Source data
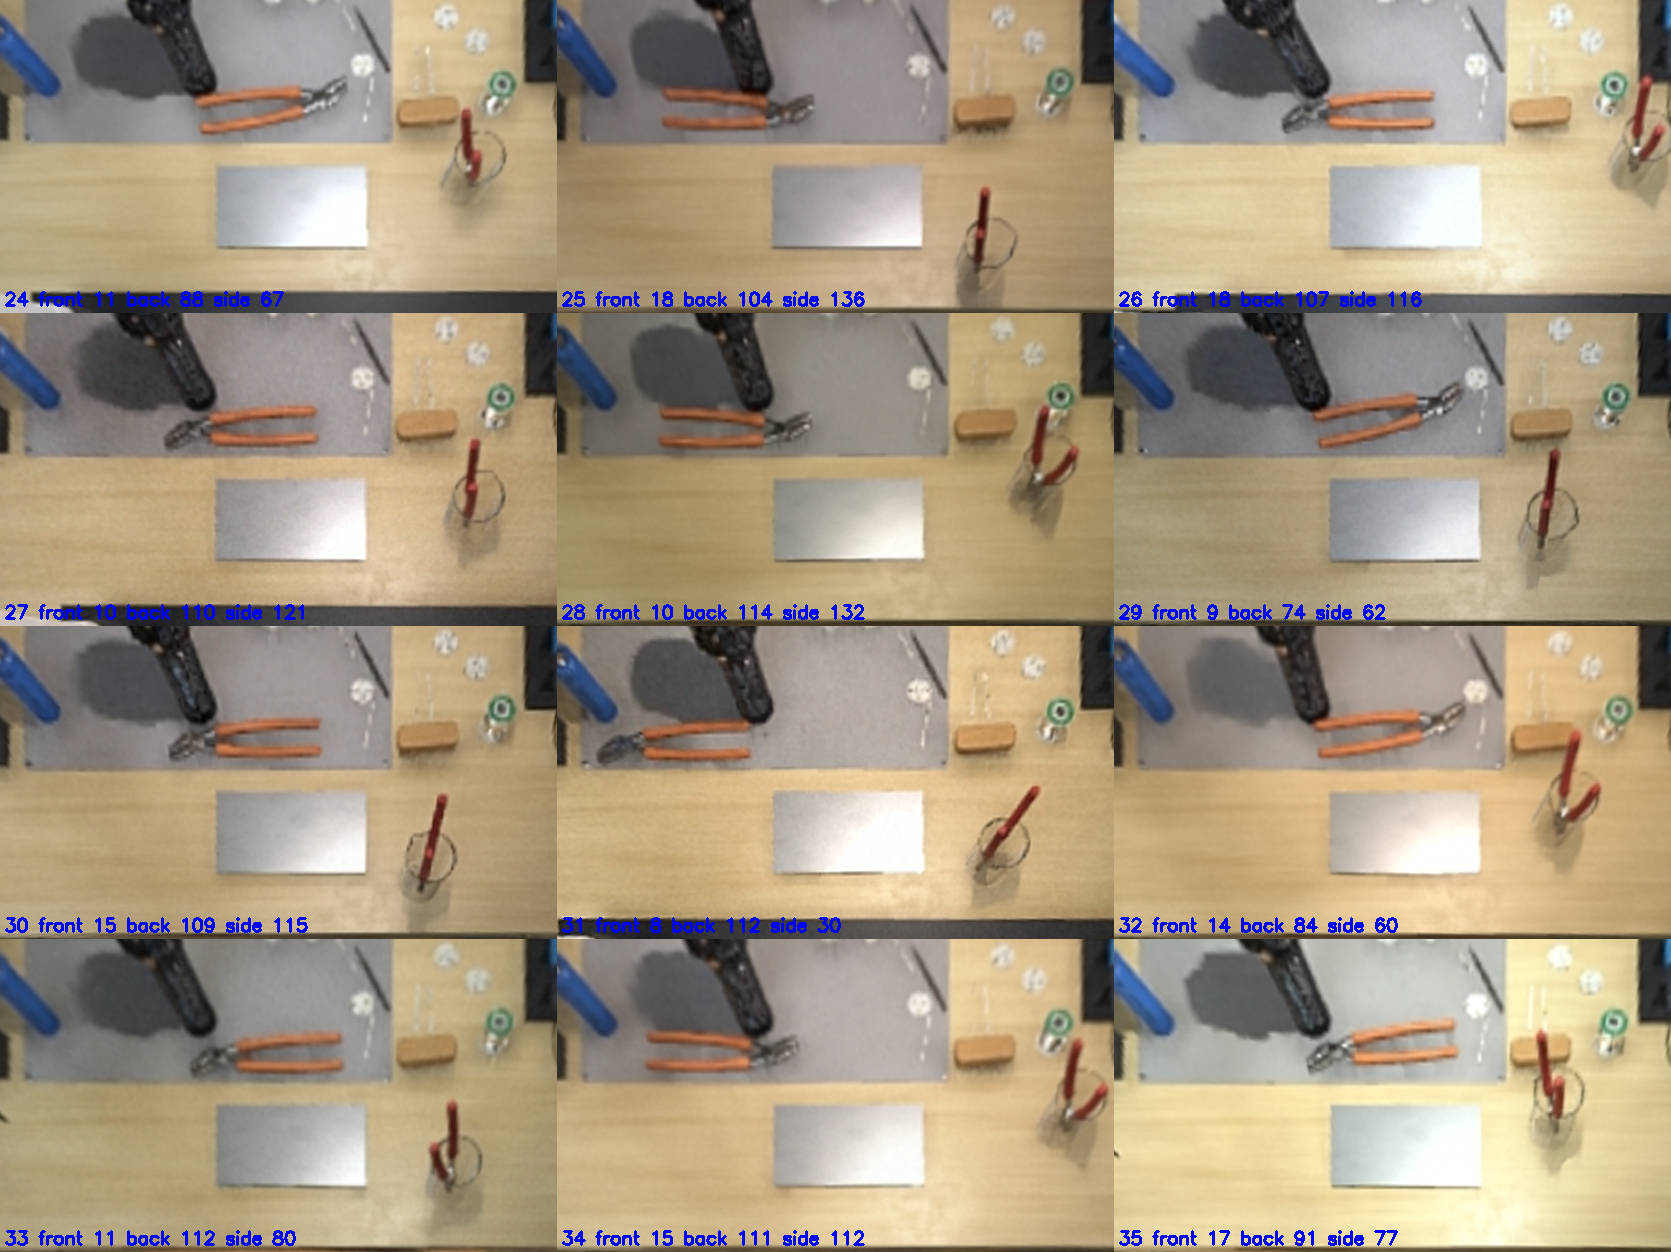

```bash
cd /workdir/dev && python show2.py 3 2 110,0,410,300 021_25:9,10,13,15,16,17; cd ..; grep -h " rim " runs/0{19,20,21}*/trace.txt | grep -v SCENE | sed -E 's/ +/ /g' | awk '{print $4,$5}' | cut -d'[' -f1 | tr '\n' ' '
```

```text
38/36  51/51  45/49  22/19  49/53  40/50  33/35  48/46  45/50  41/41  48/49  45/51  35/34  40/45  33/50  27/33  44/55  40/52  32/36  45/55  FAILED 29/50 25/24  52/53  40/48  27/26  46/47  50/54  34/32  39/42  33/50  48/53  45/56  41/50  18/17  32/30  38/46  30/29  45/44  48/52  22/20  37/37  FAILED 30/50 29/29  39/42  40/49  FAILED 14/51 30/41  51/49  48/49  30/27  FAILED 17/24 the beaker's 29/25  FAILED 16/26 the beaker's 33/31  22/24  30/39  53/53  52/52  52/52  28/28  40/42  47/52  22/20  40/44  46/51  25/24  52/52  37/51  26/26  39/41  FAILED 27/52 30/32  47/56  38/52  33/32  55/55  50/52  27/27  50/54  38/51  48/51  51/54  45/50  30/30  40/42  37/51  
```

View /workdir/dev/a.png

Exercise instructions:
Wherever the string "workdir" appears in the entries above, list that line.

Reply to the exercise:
cd /workdir/dev && python show2.py 3 2 110,0,410,300 021_25:9,10,13,15,16,17; cd ..; grep -h " rim " runs/0{19,20,21}*/trace.txt | grep -v SCENE | sed -E 's/ +/ /g' | awk '{print $4,$5}' | cut -d'[' -f1 | tr '\n' ' '
View /workdir/dev/a.png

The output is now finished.